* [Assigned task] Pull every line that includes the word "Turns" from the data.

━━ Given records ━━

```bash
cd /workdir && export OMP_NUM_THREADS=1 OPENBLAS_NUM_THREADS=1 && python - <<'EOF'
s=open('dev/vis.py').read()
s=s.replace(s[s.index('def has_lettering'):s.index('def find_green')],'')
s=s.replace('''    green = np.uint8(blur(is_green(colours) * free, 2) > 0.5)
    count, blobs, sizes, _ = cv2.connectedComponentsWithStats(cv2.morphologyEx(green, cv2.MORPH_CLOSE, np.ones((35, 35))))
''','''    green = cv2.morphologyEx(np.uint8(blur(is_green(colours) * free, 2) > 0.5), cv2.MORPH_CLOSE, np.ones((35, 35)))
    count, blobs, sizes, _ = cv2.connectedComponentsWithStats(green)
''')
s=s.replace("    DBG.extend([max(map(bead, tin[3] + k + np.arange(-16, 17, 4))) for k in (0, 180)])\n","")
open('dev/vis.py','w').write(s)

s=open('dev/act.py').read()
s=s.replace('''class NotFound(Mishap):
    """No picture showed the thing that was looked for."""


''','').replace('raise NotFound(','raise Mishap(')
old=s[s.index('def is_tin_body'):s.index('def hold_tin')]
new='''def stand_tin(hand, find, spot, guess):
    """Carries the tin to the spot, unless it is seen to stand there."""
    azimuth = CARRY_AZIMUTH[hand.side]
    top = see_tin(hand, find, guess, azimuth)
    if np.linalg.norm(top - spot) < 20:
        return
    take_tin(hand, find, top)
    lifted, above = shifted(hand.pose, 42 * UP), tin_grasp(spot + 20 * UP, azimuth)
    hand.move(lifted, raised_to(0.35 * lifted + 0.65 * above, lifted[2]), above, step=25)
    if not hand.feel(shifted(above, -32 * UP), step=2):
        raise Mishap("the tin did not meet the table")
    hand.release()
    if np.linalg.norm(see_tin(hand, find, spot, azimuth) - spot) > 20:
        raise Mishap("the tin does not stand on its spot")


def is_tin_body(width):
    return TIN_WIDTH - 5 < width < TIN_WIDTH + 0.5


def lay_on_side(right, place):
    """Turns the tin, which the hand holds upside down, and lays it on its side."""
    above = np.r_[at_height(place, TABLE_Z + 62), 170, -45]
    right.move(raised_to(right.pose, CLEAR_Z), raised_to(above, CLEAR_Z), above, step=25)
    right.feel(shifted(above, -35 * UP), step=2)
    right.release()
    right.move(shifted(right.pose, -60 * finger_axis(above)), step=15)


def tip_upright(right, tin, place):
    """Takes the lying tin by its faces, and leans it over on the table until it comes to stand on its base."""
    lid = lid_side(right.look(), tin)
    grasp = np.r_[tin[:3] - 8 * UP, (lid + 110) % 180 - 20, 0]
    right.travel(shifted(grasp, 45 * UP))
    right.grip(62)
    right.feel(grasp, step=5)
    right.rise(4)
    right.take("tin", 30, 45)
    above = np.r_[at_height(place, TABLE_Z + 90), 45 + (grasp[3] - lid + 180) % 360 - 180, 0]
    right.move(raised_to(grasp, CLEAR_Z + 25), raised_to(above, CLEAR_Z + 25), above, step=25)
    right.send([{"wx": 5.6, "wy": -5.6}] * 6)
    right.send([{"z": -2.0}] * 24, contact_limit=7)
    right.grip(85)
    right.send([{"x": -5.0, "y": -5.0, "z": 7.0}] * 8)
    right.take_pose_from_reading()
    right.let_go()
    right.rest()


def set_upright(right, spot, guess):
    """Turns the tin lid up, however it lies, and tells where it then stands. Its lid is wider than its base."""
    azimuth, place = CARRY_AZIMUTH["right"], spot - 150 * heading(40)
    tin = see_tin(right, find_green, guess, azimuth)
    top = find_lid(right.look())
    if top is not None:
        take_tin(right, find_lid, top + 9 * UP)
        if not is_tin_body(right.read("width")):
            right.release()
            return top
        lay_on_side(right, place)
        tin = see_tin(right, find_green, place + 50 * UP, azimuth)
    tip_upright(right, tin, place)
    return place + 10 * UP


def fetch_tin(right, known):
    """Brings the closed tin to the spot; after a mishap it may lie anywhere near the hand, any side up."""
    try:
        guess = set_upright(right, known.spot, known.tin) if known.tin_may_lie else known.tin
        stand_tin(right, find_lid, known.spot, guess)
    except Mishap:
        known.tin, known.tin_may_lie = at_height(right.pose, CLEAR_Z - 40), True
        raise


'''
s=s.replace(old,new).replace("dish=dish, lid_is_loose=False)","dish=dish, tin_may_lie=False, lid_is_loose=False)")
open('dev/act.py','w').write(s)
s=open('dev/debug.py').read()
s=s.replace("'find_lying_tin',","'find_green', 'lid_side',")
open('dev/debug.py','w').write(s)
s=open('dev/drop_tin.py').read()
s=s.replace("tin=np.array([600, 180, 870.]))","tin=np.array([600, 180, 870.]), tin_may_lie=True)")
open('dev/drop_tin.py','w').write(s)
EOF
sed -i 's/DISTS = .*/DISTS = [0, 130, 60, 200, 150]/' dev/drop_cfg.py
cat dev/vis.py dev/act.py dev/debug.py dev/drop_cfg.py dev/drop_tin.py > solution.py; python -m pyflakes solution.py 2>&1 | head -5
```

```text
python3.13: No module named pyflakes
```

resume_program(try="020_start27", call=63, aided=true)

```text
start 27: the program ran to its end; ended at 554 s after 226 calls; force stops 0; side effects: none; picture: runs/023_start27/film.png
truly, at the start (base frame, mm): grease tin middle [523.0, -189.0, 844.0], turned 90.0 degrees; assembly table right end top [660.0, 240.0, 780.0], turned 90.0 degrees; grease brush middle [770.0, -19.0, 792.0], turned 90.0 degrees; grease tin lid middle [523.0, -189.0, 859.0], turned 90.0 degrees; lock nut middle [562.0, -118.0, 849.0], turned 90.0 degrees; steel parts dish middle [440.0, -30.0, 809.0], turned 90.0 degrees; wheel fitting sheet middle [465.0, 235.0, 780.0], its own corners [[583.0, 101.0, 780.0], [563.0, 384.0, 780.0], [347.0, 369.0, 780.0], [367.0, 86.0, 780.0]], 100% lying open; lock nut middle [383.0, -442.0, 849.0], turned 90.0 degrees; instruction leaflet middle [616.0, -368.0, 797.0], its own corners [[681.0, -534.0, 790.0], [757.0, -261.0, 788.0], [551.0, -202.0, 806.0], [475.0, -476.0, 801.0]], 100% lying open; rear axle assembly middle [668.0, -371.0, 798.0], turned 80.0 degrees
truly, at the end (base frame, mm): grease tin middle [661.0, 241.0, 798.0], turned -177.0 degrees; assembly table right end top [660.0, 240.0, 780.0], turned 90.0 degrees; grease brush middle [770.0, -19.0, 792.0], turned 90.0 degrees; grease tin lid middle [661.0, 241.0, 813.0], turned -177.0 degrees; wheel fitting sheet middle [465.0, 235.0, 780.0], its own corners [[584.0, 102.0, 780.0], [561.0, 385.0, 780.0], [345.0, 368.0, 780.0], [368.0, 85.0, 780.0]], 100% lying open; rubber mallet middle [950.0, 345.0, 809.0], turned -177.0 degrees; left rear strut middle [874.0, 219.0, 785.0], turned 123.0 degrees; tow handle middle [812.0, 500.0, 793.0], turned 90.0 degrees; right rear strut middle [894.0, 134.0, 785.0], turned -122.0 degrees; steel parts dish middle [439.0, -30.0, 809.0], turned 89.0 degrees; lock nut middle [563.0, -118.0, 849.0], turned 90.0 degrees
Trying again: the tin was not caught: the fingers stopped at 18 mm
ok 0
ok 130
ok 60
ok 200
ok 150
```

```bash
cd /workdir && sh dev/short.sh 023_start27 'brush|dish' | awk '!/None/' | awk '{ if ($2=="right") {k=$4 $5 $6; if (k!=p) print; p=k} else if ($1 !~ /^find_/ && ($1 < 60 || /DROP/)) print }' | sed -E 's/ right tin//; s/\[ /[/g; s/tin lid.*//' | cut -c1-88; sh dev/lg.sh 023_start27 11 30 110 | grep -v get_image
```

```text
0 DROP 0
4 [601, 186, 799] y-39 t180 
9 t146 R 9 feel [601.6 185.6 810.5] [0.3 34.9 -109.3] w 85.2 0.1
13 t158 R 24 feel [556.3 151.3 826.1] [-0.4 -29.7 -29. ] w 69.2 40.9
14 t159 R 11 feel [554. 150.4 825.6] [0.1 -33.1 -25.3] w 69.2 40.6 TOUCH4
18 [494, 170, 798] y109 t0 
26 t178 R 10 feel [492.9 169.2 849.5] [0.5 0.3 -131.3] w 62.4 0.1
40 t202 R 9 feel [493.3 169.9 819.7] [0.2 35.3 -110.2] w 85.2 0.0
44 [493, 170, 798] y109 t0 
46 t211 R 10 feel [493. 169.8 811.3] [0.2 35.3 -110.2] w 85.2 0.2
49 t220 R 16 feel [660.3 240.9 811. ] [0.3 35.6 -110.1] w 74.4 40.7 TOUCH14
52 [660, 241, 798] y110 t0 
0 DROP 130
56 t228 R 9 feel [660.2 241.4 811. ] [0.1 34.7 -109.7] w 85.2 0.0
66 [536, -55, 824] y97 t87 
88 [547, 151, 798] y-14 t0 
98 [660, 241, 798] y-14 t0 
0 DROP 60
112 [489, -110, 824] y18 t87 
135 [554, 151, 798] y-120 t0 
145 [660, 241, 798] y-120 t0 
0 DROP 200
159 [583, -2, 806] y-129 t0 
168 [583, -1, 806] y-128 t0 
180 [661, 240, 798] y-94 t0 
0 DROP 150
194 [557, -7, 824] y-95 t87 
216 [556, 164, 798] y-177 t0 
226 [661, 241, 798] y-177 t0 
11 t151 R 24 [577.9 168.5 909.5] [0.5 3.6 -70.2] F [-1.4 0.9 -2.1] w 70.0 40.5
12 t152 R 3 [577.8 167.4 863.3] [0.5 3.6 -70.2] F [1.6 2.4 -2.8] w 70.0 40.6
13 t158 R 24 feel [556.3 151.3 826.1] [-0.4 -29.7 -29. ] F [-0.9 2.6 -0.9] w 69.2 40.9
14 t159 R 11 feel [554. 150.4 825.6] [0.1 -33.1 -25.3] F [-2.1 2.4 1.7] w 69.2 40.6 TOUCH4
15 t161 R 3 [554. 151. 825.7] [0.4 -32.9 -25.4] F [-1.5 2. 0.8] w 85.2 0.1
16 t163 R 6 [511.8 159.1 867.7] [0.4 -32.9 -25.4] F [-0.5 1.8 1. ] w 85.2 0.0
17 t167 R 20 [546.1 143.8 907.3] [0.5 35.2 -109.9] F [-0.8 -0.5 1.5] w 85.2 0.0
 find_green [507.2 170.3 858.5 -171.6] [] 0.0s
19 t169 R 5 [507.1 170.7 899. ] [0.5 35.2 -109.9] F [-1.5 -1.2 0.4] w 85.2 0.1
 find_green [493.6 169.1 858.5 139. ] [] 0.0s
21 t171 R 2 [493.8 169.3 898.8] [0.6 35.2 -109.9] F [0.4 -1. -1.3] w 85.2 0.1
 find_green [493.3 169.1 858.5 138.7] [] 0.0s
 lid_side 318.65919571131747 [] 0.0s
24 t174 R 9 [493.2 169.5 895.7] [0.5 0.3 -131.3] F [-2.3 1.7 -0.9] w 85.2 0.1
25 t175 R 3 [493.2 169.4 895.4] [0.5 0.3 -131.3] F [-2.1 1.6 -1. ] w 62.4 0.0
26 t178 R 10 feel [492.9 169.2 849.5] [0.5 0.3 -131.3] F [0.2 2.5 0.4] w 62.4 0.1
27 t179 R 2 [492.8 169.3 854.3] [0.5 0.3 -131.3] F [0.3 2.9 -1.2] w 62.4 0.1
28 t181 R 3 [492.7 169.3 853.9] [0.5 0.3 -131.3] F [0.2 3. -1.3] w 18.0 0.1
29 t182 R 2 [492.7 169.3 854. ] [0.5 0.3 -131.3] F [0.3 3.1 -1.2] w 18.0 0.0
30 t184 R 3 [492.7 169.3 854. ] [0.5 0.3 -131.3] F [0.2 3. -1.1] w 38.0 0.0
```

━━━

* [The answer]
    """Turns the tin, which the hand holds upside down, and lays it on its side."""
    """Turns the tin lid up, however it lies, and tells where it then stands. Its lid is wider than its base."""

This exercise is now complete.